2018 Reporters' look back: China fear-mongering has reached new heights
Updated 17:19, 04-Jan-2019
By Wang Guan
In my seven years covering Washington policies towards China, I've never seen anything quite like it: the sheer animosity and suspicion, the convergence of hawkish strategists, and members of Congress and the establishment media painting China as an ideological, military and economic threat. 
They are, as many observers have pointed out, perpetrating nothing short of 21st Century McCarthyism. 
I don't throw around the word “McCarthyism” lightly. That was the very subject of my master's thesis. 
Why do many perceive Washington's policies vis-à-vis China as McCarthyism? Well, if it looks like a duck, swims like a duck and quacks like a duck, then it probably is a duck. 
Yes, China has changed, both at home and abroad. And many of these changes were not without their controversies, especially from the West's point of view. But Washington has also changed. 
Spearheading this China fear-mongering in 2018 was FBI director Christopher Wray. At a Senate hearing, he described China as “the most significant” and “whole-of-society” threat, pinpointing Chinese students and researchers in all 50 U.S. states as potential “nontraditional collectors” of intelligence. Wray called for a whole-of society response in the U.S. to counter the China threat. 
U.S. President Donald Trump later echoed that assessment, saying “almost every (Chinese) student that comes over to this country is a spy.”

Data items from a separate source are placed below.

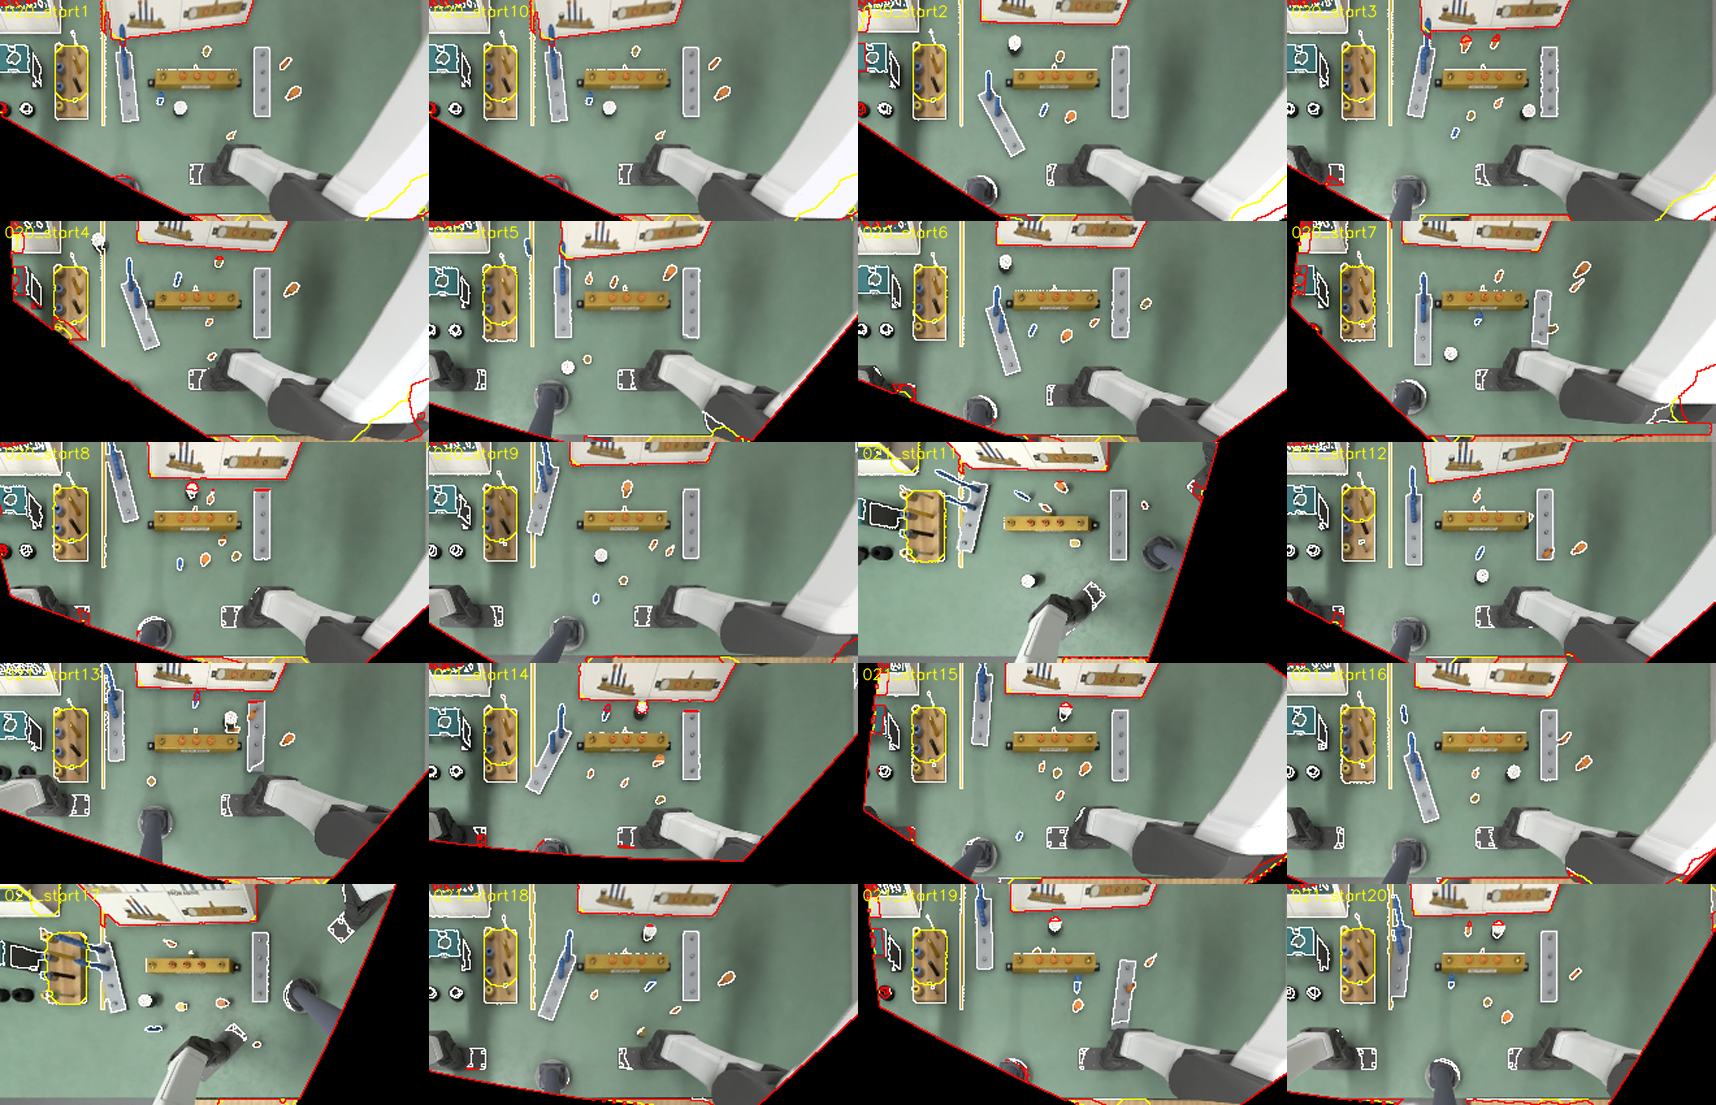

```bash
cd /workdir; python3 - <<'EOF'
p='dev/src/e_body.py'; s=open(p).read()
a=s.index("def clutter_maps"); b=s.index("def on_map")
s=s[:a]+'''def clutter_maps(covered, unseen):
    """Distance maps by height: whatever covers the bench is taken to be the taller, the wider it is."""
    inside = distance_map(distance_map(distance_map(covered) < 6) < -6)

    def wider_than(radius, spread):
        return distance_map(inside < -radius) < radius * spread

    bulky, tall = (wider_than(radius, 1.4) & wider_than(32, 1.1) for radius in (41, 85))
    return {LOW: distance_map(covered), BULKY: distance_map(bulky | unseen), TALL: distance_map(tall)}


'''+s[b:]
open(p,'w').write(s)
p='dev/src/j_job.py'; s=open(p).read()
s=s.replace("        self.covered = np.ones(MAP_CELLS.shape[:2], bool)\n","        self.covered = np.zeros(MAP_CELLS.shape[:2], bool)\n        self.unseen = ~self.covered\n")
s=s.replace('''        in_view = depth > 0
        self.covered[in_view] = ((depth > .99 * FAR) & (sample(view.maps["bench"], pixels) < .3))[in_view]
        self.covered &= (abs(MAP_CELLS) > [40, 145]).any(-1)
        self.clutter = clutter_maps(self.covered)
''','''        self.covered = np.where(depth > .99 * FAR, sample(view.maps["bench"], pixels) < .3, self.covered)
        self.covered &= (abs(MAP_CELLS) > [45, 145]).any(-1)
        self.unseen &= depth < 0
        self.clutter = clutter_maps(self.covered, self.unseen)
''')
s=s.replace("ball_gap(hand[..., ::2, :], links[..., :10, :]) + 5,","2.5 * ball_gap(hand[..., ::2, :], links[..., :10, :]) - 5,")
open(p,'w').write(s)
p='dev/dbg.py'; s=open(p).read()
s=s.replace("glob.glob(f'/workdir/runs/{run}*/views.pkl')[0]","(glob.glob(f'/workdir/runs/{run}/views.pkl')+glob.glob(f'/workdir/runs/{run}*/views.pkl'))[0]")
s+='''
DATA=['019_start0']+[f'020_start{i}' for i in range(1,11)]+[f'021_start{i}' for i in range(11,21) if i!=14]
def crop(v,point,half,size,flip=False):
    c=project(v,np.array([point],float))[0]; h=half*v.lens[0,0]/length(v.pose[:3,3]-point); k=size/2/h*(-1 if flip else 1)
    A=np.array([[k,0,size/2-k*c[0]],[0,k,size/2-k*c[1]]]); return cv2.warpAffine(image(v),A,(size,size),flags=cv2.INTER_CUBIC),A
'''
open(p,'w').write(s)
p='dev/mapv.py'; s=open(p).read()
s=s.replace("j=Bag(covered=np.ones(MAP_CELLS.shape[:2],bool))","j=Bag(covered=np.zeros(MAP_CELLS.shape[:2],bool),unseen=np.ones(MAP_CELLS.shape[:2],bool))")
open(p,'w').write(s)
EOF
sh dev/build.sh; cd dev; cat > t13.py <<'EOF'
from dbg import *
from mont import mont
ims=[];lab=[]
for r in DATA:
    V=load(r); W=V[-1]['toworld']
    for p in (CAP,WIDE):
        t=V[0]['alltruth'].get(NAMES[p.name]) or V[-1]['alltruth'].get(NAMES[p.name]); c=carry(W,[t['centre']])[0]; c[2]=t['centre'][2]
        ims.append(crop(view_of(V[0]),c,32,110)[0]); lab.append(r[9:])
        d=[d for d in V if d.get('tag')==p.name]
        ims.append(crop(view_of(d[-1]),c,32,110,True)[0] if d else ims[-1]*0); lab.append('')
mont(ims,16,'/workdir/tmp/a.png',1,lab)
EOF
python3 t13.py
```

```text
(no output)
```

With rhetoric, action soon followed.
On Capitol Hill, Senator Ted Cruz quoted an article written by Foreign Policy, a bastion of disgruntled former China reporters and veteran Beijing bashers, as saying that a Hong Kong-based education foundation is colluding with the Communist Party of China to “infiltrate” U.S. campuses. 
The logic went like this: the foundation wanted to help finance a Chinese culture and language center at the University of Texas. But the foundation's chairman also happens to be Vice Chairman of the Chinese People's Political Consultative Conference, or CPPCC. And the CPPCC is a “cover” for the Communist Party's global activities. Therefore, the Party wants to “penetrate” U.S. universities. 
The logic was tenuous at best. But it worked. 
Wang Guan faces the camera, covering the 73rd session of the UN General Assembly in New York, September 2018. /CGTN Photo

Wang Guan faces the camera, covering the 73rd session of the UN General Assembly in New York, September 2018. /CGTN Photo

The university bowed to pressure and suspended the program. This created a domino effect. Many subsequent U.S.-China educational exchanges were halted, including the Confucius Institutes and the Cornell-Renmin University exchange program. Visas for prospective Chinese students in advanced technology concentrations were reportedly placed under greater scrutiny or even restricted outright. 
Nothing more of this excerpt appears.